I love the roundabout ways I come across language learning articles. This blog post was shared by the Linguist List facebook page, which normally posts more formal information like conference calls and job listings. The blog itself is about the gap in difficulty between having a conversation with a native speaker of the L2 one is studying and being able to understand native speakers of the L2 speaking amongst themselves. The site appears to be created by someone whose primary background is in math, so the author takes a numerical approach. These were the passages I thought were really interesting (emphasis added): It doesn’t matter if you’re looking at English or French or Japanese — every natural language follows a power law distribution, which means that the frequency of every word is inversely proportional to its rank in the frequency table. In other words, the 1000th most common word appears twice as often as the 2000th most common word, and four times as often as the 4000th most common word, and so on. This is the hard part about focusing strictly on the frequency of the word when creating a curriculum or assessing how many words to teach to reach a certain level of fluency. Function words compose so much of our language but convey relatively little content, so to say that with a few hundred words a person can understand "the majority" of words in use doesn't necessarily mean they could understand whole passages.

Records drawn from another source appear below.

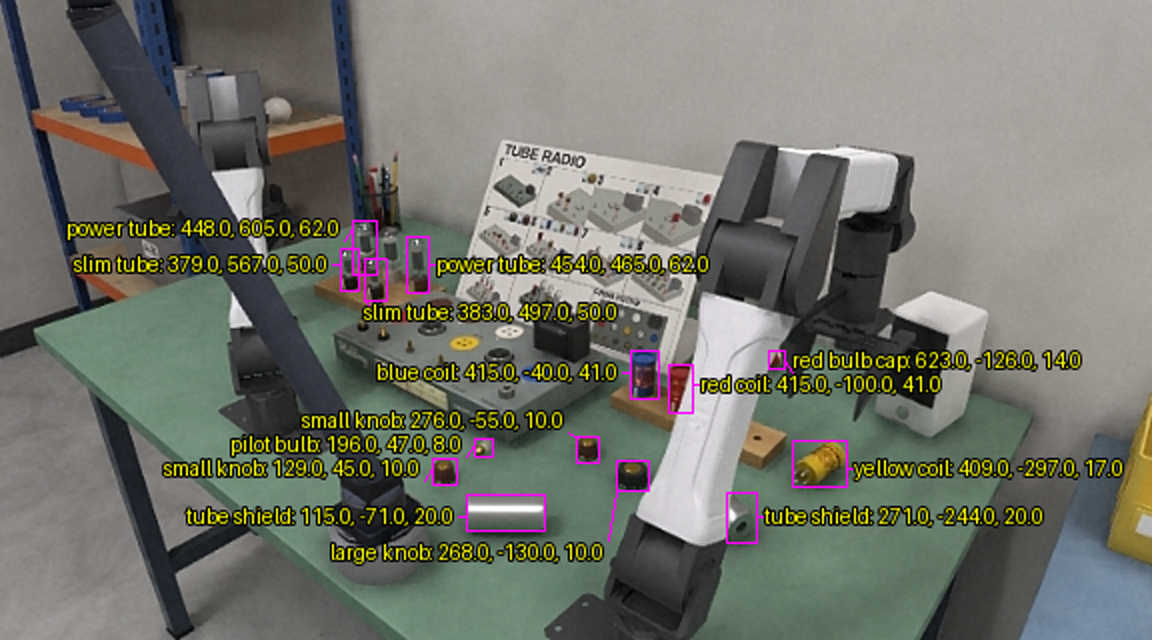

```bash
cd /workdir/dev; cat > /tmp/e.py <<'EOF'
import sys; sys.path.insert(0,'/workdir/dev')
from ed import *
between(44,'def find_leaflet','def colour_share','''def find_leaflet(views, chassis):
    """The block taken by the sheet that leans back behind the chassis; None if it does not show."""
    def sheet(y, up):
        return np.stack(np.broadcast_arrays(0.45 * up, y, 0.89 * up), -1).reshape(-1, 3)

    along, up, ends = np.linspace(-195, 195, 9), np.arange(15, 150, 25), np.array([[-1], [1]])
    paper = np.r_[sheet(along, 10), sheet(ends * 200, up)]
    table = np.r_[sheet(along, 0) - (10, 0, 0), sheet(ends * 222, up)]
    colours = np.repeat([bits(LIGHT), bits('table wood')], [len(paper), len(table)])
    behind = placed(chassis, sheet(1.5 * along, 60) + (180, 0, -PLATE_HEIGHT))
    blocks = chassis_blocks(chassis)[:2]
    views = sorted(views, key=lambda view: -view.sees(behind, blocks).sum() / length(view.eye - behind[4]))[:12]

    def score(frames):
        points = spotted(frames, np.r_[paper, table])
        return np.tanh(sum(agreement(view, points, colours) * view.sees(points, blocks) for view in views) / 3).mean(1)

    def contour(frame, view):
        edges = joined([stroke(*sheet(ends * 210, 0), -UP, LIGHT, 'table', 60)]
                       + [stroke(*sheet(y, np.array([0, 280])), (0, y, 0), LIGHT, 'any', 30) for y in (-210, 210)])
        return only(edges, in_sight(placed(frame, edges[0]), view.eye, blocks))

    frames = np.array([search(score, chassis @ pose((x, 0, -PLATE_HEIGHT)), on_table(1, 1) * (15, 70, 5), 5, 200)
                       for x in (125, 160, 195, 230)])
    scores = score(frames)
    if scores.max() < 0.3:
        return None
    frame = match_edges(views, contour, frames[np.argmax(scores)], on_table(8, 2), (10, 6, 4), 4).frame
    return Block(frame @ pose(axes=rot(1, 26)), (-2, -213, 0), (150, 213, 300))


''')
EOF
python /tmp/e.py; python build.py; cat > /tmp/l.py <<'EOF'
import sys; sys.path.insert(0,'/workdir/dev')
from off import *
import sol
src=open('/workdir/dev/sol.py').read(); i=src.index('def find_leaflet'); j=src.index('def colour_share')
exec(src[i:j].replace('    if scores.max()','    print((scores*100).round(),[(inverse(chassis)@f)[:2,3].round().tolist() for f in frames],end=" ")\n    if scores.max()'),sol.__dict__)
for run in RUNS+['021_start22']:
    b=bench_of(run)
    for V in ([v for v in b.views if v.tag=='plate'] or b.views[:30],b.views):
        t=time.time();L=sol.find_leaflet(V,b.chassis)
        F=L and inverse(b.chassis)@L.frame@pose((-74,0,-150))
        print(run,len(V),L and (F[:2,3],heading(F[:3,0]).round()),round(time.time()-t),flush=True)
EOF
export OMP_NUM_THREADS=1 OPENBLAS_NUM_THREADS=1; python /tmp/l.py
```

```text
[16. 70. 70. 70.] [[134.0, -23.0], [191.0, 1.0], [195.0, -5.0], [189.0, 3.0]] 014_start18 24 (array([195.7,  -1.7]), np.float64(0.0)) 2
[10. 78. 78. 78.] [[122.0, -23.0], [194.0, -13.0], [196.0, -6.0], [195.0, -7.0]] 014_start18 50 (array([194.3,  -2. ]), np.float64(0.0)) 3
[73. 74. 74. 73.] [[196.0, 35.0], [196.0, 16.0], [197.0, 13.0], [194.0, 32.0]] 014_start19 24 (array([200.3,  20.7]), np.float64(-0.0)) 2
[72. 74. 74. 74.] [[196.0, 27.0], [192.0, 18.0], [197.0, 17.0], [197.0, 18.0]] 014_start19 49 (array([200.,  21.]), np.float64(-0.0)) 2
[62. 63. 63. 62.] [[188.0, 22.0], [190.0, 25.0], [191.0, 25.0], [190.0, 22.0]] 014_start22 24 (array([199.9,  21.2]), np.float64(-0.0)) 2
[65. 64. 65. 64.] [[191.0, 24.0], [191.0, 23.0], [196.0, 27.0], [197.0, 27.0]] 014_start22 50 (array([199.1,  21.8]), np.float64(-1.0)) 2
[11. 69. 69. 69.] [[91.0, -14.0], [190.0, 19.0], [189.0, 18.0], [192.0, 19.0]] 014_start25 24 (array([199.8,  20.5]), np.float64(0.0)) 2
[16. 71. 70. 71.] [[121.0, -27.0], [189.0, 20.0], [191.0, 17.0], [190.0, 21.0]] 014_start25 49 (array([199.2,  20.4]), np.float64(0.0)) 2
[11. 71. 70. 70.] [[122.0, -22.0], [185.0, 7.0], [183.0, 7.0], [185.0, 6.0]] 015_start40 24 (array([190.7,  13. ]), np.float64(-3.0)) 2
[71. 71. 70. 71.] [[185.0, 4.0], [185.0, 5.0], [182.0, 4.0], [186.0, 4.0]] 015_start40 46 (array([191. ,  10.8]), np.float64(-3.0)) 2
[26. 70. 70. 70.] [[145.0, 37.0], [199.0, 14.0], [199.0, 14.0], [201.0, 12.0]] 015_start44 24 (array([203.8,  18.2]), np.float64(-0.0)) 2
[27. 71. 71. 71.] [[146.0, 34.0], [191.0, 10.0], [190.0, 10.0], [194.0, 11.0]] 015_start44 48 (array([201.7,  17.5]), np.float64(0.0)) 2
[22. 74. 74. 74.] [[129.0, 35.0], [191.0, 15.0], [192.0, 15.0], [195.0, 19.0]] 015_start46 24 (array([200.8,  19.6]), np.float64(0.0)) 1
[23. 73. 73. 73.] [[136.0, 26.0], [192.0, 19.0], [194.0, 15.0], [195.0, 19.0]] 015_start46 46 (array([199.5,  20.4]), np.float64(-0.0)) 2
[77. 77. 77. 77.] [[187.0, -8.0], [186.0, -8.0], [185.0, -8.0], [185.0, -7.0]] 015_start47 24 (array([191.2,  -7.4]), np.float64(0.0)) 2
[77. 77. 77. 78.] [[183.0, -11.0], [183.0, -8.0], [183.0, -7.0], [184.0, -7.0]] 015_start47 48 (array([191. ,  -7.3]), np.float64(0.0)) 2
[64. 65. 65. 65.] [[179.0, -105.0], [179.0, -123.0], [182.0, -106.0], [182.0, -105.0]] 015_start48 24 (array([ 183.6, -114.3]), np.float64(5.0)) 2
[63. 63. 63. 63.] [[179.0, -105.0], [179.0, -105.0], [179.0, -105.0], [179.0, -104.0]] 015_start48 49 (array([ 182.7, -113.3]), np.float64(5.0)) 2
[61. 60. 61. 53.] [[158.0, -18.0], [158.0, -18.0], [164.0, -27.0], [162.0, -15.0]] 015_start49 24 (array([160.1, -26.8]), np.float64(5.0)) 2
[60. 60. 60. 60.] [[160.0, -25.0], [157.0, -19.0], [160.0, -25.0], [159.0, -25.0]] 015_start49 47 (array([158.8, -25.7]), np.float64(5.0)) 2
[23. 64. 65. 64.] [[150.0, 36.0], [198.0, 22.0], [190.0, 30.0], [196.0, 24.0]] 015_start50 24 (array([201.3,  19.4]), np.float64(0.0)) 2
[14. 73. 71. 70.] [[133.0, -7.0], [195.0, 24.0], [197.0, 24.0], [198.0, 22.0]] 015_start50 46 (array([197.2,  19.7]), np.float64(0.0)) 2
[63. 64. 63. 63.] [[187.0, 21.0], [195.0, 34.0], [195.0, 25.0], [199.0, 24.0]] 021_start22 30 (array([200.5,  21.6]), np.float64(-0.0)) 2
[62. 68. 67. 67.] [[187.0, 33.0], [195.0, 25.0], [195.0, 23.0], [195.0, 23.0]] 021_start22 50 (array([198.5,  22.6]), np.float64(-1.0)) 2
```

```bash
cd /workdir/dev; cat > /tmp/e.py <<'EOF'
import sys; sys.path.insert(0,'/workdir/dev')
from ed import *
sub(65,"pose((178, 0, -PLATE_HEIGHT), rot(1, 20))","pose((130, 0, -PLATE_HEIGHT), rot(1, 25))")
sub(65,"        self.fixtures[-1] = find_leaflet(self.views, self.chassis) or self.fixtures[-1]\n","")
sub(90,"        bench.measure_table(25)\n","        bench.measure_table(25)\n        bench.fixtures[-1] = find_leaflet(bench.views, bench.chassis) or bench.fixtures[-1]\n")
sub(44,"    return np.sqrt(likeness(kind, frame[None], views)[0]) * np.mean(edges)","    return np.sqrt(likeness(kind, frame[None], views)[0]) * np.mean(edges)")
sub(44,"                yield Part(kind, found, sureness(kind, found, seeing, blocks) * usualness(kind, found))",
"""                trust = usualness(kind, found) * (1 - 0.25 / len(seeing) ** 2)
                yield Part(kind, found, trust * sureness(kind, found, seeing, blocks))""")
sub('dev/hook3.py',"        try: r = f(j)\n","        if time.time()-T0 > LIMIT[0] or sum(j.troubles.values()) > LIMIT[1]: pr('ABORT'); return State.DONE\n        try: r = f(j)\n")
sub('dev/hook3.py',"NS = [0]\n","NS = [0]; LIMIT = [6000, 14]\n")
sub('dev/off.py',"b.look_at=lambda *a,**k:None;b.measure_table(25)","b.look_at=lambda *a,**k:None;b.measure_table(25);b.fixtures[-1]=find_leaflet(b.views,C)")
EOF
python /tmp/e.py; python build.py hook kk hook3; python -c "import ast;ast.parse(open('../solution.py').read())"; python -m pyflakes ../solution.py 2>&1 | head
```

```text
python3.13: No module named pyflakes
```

I still advocate emphasizing high-frequency words at beginning stages of learning, especially common verbs, at least in a language like Spanish where verbs communicate so much meaning and cognates and proper nouns work to fill in the blanks. But this post is good to share with intermediate level students who may get discouraged or not understand the paradox of continuing to progress while feeling like they've plateaued. I also think it underscores the importance of literacy and encouraging copious amounts of reading and listening--as words get rarer, only by increasing the exposure to input will students accumulate the repetitions necessary to acquire more advanced vocabulary. It may be tempting to suggest targeted vocabulary practice, but without contextualized presentation, we lose out on the collocations and subtle shades of meaning that would go further in increasing comprehension of natural conversation. It's rare that I read an article on language acquisition/learning/teaching where I agree with it so completely that I don't think something has been misinterpreted or misrepresented. This short article is one of those occasions.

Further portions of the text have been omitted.